- Russian: Бумажный солдат
- Directed by: Aleksey German Jr.
- Written by: Vladimir Arkusha; Aleksey German Jr.; Julia Glezarova;
- Produced by: Sergey Shumakov; Artem Vasilyev;
- Starring: Merab Ninidze; Chulpan Khamatova; Anastasiya Shevelyova; Aleksandr Glebov; Ruslan Ibragimov;
- Cinematography: Maksim Drozdov; Alisher Khamidkhodzhaev;
- Music by: Aleksey Rybnikov
- Release date: 2008;
- Country: Russia
- Language: Russian

= Paper Soldier =

Paper Soldier (Бумажный солдат) is a 2008 Russian drama film directed by Aleksey German Jr. For his film, German received the Silver Lion and Golden Osella for Best Cinematography from the 65th Venice International Film Festival.

== Plot ==
The film tells about the doctor Daniil Pokrovsky, who is preparing the squad of the first cosmonauts for spacewalk.

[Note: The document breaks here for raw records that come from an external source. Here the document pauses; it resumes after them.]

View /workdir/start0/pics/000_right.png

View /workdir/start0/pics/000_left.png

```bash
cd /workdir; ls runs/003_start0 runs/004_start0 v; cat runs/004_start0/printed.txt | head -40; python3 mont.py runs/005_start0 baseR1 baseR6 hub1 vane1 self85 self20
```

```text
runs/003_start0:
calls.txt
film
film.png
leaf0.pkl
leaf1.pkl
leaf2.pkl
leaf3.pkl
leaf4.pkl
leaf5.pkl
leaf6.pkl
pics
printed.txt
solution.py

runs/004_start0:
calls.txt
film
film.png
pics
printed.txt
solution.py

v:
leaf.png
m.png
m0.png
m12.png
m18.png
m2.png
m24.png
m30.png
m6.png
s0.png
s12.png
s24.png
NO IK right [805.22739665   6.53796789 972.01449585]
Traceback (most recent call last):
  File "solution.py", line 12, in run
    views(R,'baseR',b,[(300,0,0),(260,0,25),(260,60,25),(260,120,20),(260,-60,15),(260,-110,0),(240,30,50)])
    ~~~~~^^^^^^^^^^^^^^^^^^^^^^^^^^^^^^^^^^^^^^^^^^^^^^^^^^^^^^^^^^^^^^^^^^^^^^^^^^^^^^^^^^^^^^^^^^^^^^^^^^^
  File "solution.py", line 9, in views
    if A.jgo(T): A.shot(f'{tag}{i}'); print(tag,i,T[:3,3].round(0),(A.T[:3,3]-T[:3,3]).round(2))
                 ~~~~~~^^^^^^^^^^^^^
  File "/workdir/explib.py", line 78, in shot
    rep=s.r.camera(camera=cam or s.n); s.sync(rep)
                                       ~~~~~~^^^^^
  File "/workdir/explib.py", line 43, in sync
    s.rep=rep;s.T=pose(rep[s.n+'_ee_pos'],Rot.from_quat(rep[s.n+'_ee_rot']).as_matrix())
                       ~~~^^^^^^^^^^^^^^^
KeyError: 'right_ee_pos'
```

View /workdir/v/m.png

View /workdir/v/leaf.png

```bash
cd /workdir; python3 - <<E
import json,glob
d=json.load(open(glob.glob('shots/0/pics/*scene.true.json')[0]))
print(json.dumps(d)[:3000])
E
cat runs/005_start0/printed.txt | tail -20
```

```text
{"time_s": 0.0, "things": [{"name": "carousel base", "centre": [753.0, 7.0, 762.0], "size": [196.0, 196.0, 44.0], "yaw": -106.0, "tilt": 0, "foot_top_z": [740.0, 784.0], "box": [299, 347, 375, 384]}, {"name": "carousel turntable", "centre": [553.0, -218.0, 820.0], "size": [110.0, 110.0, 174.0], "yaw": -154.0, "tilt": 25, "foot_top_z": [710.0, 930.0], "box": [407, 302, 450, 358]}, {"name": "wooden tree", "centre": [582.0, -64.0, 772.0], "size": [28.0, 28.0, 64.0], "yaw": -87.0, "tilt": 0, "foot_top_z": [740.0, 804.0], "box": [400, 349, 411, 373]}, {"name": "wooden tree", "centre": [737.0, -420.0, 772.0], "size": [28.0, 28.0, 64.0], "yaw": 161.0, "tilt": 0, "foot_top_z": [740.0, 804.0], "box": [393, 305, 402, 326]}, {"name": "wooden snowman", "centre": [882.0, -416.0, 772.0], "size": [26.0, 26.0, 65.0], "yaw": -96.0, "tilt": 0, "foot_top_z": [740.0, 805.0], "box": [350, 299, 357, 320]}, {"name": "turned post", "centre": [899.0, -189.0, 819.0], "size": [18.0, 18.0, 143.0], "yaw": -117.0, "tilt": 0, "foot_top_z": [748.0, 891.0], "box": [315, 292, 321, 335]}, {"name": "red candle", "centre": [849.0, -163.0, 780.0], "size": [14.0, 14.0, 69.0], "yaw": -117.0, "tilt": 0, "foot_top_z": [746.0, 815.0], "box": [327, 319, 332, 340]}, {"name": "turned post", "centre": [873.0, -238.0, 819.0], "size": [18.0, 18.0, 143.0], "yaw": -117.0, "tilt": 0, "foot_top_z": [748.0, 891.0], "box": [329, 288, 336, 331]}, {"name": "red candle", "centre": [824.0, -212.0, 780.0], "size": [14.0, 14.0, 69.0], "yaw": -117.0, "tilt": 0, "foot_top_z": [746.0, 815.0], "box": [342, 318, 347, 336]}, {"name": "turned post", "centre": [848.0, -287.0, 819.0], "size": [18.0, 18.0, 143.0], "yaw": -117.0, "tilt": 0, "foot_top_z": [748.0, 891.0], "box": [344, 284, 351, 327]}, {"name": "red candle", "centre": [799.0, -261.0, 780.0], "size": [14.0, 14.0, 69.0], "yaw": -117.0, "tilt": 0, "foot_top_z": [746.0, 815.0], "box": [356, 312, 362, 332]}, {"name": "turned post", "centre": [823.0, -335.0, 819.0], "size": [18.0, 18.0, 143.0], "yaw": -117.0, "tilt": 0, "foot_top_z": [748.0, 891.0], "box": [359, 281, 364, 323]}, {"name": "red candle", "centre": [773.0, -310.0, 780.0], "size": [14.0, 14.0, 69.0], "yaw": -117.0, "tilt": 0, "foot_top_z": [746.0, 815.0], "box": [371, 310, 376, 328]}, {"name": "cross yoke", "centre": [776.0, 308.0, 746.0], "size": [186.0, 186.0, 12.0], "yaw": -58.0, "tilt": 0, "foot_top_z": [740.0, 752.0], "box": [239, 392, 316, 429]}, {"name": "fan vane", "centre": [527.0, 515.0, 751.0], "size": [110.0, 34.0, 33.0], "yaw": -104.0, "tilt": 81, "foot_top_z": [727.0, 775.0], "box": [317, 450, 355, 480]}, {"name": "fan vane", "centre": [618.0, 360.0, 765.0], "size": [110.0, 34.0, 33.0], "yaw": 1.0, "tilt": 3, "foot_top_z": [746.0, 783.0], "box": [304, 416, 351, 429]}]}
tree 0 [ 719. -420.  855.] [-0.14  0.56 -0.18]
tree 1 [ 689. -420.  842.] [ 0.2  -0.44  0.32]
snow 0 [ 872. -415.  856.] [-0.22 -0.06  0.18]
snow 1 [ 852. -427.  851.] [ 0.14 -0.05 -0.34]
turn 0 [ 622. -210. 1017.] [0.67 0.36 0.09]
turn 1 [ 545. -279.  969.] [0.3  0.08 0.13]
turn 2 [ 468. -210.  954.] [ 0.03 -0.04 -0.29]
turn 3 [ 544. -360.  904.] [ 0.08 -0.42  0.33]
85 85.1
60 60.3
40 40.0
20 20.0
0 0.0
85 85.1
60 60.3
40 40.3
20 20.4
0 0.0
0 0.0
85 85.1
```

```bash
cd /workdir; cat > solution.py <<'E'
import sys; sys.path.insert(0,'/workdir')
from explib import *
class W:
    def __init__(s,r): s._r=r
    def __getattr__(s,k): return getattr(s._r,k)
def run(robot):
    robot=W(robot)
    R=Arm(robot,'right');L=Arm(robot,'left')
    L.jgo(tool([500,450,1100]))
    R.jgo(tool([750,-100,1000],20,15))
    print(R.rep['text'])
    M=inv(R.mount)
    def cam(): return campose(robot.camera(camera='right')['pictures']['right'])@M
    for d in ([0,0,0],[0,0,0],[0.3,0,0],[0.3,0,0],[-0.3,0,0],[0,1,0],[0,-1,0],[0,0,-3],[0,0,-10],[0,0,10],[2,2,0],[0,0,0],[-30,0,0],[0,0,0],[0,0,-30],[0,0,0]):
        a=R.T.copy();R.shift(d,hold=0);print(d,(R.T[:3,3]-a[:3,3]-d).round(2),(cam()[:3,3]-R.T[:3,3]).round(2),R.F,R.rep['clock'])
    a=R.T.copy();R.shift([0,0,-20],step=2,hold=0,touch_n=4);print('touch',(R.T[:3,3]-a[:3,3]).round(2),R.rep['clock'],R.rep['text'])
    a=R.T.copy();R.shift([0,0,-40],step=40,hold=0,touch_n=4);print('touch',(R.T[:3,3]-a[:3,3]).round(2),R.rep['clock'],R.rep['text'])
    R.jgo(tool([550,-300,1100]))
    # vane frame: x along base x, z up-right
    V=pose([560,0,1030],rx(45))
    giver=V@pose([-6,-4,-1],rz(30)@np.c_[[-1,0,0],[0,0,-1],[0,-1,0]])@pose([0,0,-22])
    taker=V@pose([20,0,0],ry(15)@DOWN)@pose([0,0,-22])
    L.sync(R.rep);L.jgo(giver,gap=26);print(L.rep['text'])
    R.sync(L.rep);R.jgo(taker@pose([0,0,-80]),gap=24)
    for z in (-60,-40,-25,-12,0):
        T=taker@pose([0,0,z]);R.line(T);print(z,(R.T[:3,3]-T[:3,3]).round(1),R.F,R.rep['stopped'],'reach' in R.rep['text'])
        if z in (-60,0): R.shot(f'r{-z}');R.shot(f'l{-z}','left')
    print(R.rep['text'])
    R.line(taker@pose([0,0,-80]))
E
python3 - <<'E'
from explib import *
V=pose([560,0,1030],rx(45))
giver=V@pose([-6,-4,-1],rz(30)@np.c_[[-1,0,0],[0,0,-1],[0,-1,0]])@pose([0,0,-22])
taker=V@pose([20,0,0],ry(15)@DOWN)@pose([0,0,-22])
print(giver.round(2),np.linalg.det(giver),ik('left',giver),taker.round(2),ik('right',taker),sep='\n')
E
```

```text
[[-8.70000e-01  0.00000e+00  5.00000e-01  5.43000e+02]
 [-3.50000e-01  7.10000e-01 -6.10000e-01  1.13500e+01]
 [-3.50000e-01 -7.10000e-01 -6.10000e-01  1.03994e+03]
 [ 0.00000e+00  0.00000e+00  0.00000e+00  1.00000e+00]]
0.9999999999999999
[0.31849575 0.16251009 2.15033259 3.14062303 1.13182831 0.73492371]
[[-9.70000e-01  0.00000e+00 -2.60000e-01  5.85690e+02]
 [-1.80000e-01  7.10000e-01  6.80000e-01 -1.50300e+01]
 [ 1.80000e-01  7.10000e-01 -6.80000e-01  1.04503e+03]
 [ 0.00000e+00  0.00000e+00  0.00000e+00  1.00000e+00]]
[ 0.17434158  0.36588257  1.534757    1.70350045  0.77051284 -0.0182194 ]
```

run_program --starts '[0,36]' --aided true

The title is a reference to a Russian song about a soldier who bravely steps into a fire, unaware that he's actually just a toy made of paper.

== Cast ==
- Merab Ninidze as Doctor Daniil Pokrovsky
- Chulpan Khamatova as Nina, Daniil's Wife
- Anastasiya Shevelyova as Vera
- Aleksandr Glebov as David
- Ruslan Ibragimov as Adrian Nikolayev
- Fyodor Lavrov as German Titov
- Polina Filonenko as Misha's Friend
- Valentin Kuznetsov as Yuri Gagarin
- Kirill Ulyanov as Garik
- Ramil Salakhutdinov as Misha
==Reception==
Slant Magazine said that the film "harkens back to Russian cinema of the ’60s" and gave it 3.5 of 4 stars. The review called Merab Ninidze's performance (as Doctor Daniil Pokrovsky) "mesmerizing" and the cinematography "exquisite" in a "tightly paced drama."